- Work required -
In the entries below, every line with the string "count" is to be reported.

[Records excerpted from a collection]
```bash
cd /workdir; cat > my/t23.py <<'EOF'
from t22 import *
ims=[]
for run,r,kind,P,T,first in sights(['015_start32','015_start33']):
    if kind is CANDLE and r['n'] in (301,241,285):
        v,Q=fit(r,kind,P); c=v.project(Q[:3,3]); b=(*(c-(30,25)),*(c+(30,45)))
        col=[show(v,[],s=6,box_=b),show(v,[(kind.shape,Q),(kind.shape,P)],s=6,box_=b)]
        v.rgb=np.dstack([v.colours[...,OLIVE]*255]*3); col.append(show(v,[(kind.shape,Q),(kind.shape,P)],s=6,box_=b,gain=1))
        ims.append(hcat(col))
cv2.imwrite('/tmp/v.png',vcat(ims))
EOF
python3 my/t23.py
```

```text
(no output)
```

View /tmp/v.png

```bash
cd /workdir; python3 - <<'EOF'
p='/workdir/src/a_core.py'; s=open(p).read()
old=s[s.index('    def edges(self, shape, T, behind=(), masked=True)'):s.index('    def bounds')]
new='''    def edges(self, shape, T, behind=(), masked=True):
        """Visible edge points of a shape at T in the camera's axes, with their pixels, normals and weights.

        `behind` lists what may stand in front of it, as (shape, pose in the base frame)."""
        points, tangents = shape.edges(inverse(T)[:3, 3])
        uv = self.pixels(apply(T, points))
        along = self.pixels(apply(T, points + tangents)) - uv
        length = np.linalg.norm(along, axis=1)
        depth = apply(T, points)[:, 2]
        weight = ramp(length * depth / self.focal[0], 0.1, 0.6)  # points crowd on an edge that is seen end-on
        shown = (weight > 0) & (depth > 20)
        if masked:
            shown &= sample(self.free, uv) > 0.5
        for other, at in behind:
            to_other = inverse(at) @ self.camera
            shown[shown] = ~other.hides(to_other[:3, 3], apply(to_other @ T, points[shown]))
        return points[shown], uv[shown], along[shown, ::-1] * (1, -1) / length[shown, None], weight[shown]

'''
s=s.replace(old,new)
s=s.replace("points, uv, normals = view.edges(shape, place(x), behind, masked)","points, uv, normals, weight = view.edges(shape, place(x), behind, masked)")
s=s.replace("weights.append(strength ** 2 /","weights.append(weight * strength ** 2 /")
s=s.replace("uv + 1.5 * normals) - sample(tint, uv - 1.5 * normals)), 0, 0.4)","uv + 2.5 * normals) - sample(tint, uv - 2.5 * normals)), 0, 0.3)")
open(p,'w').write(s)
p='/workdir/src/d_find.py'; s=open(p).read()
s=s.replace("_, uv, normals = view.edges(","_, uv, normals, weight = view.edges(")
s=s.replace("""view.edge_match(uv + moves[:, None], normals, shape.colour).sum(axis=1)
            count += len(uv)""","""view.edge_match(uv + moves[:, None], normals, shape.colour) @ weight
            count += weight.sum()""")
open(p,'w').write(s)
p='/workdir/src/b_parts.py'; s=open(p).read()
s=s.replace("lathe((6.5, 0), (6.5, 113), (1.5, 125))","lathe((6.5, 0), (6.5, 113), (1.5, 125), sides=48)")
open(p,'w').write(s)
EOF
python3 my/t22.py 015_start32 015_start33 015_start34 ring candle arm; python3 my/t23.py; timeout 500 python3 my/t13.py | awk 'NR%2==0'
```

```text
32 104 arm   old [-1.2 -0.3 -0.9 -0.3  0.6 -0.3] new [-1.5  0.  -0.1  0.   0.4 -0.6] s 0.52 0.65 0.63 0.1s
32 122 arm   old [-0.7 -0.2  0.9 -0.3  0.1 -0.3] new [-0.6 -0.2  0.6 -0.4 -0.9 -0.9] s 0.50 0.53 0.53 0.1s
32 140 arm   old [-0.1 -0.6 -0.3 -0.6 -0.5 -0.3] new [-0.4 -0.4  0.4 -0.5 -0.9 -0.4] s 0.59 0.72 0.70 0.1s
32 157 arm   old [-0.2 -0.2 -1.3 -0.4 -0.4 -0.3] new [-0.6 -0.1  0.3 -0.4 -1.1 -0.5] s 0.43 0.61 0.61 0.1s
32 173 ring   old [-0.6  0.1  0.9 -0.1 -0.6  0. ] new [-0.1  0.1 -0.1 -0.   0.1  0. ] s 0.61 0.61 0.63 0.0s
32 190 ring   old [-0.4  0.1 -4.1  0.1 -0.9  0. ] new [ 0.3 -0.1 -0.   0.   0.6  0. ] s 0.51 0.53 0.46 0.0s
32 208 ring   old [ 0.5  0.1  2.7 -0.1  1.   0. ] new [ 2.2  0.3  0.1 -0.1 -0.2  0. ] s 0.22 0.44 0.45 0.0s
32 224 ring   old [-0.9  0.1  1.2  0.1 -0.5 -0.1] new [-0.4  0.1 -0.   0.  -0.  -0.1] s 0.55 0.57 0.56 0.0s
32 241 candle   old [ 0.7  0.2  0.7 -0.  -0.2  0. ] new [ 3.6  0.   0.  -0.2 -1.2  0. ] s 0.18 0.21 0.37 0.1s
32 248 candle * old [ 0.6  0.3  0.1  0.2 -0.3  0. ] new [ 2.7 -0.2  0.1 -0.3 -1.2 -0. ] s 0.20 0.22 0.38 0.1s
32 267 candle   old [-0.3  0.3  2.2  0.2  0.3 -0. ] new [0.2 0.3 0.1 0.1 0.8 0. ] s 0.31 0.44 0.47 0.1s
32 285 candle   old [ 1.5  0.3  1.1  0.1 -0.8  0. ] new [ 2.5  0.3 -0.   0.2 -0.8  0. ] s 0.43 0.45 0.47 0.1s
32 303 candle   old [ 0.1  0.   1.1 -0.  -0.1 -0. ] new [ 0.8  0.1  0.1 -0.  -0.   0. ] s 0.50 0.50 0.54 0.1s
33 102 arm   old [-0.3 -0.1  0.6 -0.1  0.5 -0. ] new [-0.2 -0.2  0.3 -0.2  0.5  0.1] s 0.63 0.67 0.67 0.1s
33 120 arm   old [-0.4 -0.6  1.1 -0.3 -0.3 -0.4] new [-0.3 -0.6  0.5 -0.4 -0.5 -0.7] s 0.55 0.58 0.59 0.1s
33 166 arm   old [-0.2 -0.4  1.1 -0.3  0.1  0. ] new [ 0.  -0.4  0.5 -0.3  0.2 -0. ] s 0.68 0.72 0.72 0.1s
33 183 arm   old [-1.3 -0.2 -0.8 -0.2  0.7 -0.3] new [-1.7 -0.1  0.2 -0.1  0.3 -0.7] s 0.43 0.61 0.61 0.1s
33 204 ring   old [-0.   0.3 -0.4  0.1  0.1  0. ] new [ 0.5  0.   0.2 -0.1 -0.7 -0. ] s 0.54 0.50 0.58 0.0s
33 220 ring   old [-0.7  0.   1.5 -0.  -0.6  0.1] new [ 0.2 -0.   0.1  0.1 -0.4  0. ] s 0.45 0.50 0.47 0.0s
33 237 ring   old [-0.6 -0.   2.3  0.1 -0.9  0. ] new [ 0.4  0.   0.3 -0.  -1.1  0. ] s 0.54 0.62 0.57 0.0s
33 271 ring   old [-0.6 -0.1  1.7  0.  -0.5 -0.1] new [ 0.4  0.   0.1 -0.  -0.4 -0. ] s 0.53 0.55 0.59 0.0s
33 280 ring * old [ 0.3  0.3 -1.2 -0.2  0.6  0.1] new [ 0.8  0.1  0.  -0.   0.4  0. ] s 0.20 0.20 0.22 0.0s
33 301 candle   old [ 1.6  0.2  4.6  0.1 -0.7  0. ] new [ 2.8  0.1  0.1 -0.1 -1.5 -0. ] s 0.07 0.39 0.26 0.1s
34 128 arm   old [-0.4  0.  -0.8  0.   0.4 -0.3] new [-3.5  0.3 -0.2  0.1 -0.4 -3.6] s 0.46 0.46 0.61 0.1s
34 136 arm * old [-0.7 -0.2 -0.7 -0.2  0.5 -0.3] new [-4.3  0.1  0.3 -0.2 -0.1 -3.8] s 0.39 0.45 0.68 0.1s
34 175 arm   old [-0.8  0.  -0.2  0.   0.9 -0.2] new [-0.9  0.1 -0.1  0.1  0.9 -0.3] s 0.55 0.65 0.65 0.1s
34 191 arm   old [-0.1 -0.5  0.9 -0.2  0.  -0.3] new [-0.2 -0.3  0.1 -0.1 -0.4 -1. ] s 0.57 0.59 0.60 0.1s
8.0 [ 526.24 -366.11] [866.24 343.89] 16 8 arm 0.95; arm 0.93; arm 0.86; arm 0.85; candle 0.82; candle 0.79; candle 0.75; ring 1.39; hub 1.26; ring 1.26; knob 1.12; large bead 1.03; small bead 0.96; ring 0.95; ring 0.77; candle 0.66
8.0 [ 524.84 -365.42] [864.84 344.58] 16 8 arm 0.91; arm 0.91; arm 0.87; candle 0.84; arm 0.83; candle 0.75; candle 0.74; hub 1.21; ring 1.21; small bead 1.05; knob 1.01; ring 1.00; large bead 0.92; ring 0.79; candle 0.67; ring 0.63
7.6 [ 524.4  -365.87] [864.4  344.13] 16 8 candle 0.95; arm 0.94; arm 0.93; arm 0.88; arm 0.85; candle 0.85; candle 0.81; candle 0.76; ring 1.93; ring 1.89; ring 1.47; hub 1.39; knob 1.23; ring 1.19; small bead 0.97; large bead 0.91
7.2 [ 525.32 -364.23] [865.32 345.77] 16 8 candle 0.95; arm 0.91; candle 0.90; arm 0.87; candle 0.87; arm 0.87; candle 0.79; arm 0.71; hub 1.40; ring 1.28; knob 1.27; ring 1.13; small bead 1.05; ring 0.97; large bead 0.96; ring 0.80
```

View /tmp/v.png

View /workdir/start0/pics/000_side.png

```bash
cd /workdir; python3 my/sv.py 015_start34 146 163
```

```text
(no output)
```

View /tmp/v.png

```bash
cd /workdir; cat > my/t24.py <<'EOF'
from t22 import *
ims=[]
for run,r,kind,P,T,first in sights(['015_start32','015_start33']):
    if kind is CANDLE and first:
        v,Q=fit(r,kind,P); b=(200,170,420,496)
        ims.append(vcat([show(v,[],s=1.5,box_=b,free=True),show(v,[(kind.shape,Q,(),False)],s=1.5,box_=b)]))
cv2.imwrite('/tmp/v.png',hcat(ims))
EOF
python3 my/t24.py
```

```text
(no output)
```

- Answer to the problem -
            count += len(uv)""","""view.edge_match(uv + moves[:, None], normals, shape.colour) @ weight
            count += weight.sum()""")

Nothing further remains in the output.